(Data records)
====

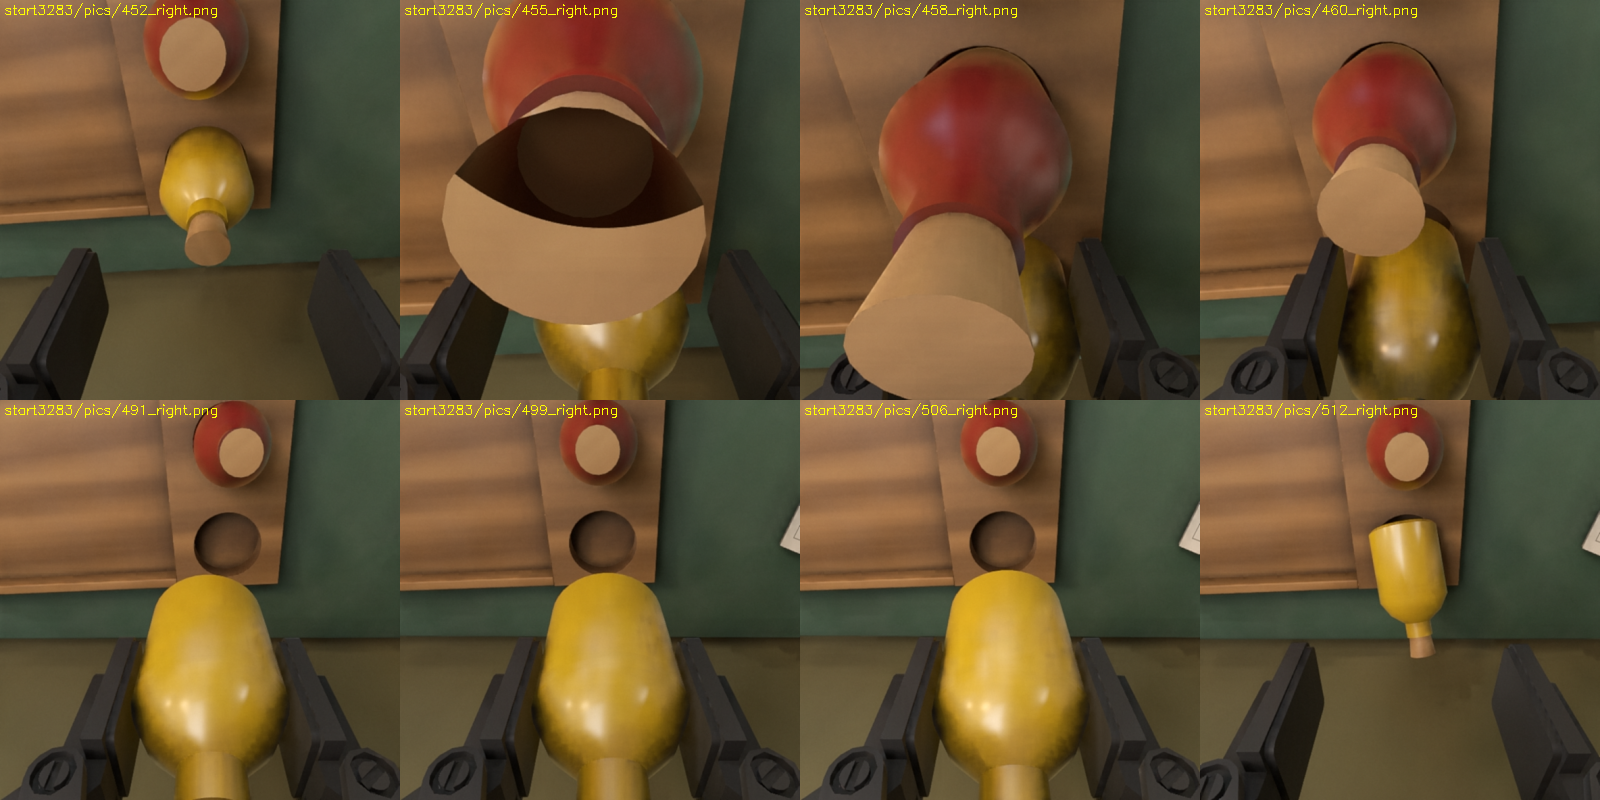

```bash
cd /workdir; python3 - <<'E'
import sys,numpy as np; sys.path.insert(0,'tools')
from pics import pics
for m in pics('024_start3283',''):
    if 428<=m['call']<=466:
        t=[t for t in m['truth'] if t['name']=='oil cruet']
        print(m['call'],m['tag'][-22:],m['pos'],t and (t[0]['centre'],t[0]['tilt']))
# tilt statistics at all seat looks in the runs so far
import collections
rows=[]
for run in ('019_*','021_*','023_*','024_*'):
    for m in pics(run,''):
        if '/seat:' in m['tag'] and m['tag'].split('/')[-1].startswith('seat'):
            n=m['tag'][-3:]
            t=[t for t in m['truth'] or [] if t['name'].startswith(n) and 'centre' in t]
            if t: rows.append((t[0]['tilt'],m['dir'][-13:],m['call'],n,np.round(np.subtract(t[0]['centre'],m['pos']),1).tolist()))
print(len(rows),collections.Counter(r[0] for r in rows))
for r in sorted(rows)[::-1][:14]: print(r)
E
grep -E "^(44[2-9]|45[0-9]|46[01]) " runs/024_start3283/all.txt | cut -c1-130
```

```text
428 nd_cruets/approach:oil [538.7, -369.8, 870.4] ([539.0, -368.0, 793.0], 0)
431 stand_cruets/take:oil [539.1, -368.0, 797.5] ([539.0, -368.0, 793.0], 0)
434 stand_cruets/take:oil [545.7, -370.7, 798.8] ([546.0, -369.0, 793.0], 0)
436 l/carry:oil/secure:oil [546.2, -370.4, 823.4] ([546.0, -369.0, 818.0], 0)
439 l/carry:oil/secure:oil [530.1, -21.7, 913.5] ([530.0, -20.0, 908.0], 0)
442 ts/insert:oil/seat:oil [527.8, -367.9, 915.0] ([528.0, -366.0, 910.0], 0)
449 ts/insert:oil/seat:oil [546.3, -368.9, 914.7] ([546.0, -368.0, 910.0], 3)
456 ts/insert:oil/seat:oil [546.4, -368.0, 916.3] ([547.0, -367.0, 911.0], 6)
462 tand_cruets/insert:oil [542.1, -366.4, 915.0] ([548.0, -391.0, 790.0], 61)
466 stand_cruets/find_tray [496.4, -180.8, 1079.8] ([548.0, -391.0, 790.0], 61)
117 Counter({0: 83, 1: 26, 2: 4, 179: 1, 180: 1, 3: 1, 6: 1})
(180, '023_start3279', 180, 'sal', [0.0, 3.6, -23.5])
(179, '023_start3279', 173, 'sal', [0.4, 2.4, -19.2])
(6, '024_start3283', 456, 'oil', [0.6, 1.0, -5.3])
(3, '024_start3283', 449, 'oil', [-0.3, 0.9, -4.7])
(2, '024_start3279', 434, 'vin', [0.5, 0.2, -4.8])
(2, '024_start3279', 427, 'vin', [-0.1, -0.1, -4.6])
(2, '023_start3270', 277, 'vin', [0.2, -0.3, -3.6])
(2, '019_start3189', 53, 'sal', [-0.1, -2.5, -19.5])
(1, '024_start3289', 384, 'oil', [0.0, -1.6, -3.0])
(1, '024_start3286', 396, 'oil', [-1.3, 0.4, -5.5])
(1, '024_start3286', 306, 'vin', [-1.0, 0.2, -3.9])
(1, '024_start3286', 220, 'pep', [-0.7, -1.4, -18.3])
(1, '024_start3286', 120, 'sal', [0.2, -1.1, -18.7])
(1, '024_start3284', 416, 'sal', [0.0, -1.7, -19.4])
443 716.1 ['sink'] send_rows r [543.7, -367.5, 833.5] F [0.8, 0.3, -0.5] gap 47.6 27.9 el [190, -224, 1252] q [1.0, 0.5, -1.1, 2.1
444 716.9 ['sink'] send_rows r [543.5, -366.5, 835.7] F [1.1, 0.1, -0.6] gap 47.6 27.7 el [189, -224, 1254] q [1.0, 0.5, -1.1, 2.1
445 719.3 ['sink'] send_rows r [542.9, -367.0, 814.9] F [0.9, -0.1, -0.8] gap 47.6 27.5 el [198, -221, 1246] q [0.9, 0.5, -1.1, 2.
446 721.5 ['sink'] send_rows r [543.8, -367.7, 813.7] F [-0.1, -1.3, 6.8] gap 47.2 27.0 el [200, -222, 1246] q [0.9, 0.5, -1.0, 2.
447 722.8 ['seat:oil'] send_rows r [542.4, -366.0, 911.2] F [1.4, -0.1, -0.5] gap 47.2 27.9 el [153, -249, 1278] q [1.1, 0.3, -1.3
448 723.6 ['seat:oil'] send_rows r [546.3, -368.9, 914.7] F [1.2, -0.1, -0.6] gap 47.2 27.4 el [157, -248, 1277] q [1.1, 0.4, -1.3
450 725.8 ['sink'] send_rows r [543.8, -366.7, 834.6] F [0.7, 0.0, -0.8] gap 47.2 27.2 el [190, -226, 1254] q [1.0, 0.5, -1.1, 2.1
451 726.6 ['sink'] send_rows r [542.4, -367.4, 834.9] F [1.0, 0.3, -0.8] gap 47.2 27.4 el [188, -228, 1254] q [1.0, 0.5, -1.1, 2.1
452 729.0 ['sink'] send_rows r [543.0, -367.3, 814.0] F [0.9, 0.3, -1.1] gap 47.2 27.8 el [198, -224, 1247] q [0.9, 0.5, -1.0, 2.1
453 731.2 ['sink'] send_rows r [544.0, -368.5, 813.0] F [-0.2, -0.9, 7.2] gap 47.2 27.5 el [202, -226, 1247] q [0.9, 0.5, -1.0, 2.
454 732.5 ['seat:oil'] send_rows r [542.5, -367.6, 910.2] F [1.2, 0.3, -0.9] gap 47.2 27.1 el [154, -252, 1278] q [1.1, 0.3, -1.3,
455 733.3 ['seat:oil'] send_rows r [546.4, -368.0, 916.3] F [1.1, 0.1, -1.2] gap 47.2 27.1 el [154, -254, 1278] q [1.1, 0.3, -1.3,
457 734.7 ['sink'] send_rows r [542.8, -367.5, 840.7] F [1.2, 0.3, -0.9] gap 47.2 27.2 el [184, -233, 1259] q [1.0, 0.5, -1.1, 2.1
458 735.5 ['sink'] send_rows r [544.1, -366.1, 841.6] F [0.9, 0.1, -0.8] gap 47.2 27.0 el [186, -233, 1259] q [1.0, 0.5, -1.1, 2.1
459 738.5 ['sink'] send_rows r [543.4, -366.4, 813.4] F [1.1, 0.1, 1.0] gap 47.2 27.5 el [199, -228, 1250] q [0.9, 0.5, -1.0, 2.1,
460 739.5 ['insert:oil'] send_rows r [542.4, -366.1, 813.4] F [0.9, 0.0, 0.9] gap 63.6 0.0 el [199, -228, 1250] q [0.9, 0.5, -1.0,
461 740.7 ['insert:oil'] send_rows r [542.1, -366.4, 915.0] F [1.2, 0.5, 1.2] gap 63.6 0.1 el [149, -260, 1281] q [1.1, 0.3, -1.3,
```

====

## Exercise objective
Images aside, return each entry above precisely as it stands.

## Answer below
```bash
cd /workdir; python3 - <<'E'
import sys,numpy as np; sys.path.insert(0,'tools')
from pics import pics
for m in pics('024_start3283',''):
    if 428<=m['call']<=466:
        t=[t for t in m['truth'] if t['name']=='oil cruet']
        print(m['call'],m['tag'][-22:],m['pos'],t and (t[0]['centre'],t[0]['tilt']))
# tilt statistics at all seat looks in the runs so far
import collections
rows=[]
for run in ('019_*','021_*','023_*','024_*'):
    for m in pics(run,''):
        if '/seat:' in m['tag'] and m['tag'].split('/')[-1].startswith('seat'):
            n=m['tag'][-3:]
            t=[t for t in m['truth'] or [] if t['name'].startswith(n) and 'centre' in t]
            if t: rows.append((t[0]['tilt'],m['dir'][-13:],m['call'],n,np.round(np.subtract(t[0]['centre'],m['pos']),1).tolist()))
print(len(rows),collections.Counter(r[0] for r in rows))
for r in sorted(rows)[::-1][:14]: print(r)
E
grep -E "^(44[2-9]|45[0-9]|46[01]) " runs/024_start3283/all.txt | cut -c1-130
```

```text
428 nd_cruets/approach:oil [538.7, -369.8, 870.4] ([539.0, -368.0, 793.0], 0)
431 stand_cruets/take:oil [539.1, -368.0, 797.5] ([539.0, -368.0, 793.0], 0)
434 stand_cruets/take:oil [545.7, -370.7, 798.8] ([546.0, -369.0, 793.0], 0)
436 l/carry:oil/secure:oil [546.2, -370.4, 823.4] ([546.0, -369.0, 818.0], 0)
439 l/carry:oil/secure:oil [530.1, -21.7, 913.5] ([530.0, -20.0, 908.0], 0)
442 ts/insert:oil/seat:oil [527.8, -367.9, 915.0] ([528.0, -366.0, 910.0], 0)
449 ts/insert:oil/seat:oil [546.3, -368.9, 914.7] ([546.0, -368.0, 910.0], 3)
456 ts/insert:oil/seat:oil [546.4, -368.0, 916.3] ([547.0, -367.0, 911.0], 6)
462 tand_cruets/insert:oil [542.1, -366.4, 915.0] ([548.0, -391.0, 790.0], 61)
466 stand_cruets/find_tray [496.4, -180.8, 1079.8] ([548.0, -391.0, 790.0], 61)
117 Counter({0: 83, 1: 26, 2: 4, 179: 1, 180: 1, 3: 1, 6: 1})
(180, '023_start3279', 180, 'sal', [0.0, 3.6, -23.5])
(179, '023_start3279', 173, 'sal', [0.4, 2.4, -19.2])
(6, '024_start3283', 456, 'oil', [0.6, 1.0, -5.3])
(3, '024_start3283', 449, 'oil', [-0.3, 0.9, -4.7])
(2, '024_start3279', 434, 'vin', [0.5, 0.2, -4.8])
(2, '024_start3279', 427, 'vin', [-0.1, -0.1, -4.6])
(2, '023_start3270', 277, 'vin', [0.2, -0.3, -3.6])
(2, '019_start3189', 53, 'sal', [-0.1, -2.5, -19.5])
(1, '024_start3289', 384, 'oil', [0.0, -1.6, -3.0])
(1, '024_start3286', 396, 'oil', [-1.3, 0.4, -5.5])
(1, '024_start3286', 306, 'vin', [-1.0, 0.2, -3.9])
(1, '024_start3286', 220, 'pep', [-0.7, -1.4, -18.3])
(1, '024_start3286', 120, 'sal', [0.2, -1.1, -18.7])
(1, '024_start3284', 416, 'sal', [0.0, -1.7, -19.4])
443 716.1 ['sink'] send_rows r [543.7, -367.5, 833.5] F [0.8, 0.3, -0.5] gap 47.6 27.9 el [190, -224, 1252] q [1.0, 0.5, -1.1, 2.1
444 716.9 ['sink'] send_rows r [543.5, -366.5, 835.7] F [1.1, 0.1, -0.6] gap 47.6 27.7 el [189, -224, 1254] q [1.0, 0.5, -1.1, 2.1
445 719.3 ['sink'] send_rows r [542.9, -367.0, 814.9] F [0.9, -0.1, -0.8] gap 47.6 27.5 el [198, -221, 1246] q [0.9, 0.5, -1.1, 2.
446 721.5 ['sink'] send_rows r [543.8, -367.7, 813.7] F [-0.1, -1.3, 6.8] gap 47.2 27.0 el [200, -222, 1246] q [0.9, 0.5, -1.0, 2.
447 722.8 ['seat:oil'] send_rows r [542.4, -366.0, 911.2] F [1.4, -0.1, -0.5] gap 47.2 27.9 el [153, -249, 1278] q [1.1, 0.3, -1.3
448 723.6 ['seat:oil'] send_rows r [546.3, -368.9, 914.7] F [1.2, -0.1, -0.6] gap 47.2 27.4 el [157, -248, 1277] q [1.1, 0.4, -1.3
450 725.8 ['sink'] send_rows r [543.8, -366.7, 834.6] F [0.7, 0.0, -0.8] gap 47.2 27.2 el [190, -226, 1254] q [1.0, 0.5, -1.1, 2.1
451 726.6 ['sink'] send_rows r [542.4, -367.4, 834.9] F [1.0, 0.3, -0.8] gap 47.2 27.4 el [188, -228, 1254] q [1.0, 0.5, -1.1, 2.1
452 729.0 ['sink'] send_rows r [543.0, -367.3, 814.0] F [0.9, 0.3, -1.1] gap 47.2 27.8 el [198, -224, 1247] q [0.9, 0.5, -1.0, 2.1
453 731.2 ['sink'] send_rows r [544.0, -368.5, 813.0] F [-0.2, -0.9, 7.2] gap 47.2 27.5 el [202, -226, 1247] q [0.9, 0.5, -1.0, 2.
454 732.5 ['seat:oil'] send_rows r [542.5, -367.6, 910.2] F [1.2, 0.3, -0.9] gap 47.2 27.1 el [154, -252, 1278] q [1.1, 0.3, -1.3,
455 733.3 ['seat:oil'] send_rows r [546.4, -368.0, 916.3] F [1.1, 0.1, -1.2] gap 47.2 27.1 el [154, -254, 1278] q [1.1, 0.3, -1.3,
457 734.7 ['sink'] send_rows r [542.8, -367.5, 840.7] F [1.2, 0.3, -0.9] gap 47.2 27.2 el [184, -233, 1259] q [1.0, 0.5, -1.1, 2.1
458 735.5 ['sink'] send_rows r [544.1, -366.1, 841.6] F [0.9, 0.1, -0.8] gap 47.2 27.0 el [186, -233, 1259] q [1.0, 0.5, -1.1, 2.1
459 738.5 ['sink'] send_rows r [543.4, -366.4, 813.4] F [1.1, 0.1, 1.0] gap 47.2 27.5 el [199, -228, 1250] q [0.9, 0.5, -1.0, 2.1,
460 739.5 ['insert:oil'] send_rows r [542.4, -366.1, 813.4] F [0.9, 0.0, 0.9] gap 63.6 0.0 el [199, -228, 1250] q [0.9, 0.5, -1.0,
461 740.7 ['insert:oil'] send_rows r [542.1, -366.4, 915.0] F [1.2, 0.5, 1.2] gap 63.6 0.1 el [149, -260, 1281] q [1.1, 0.3, -1.3,
```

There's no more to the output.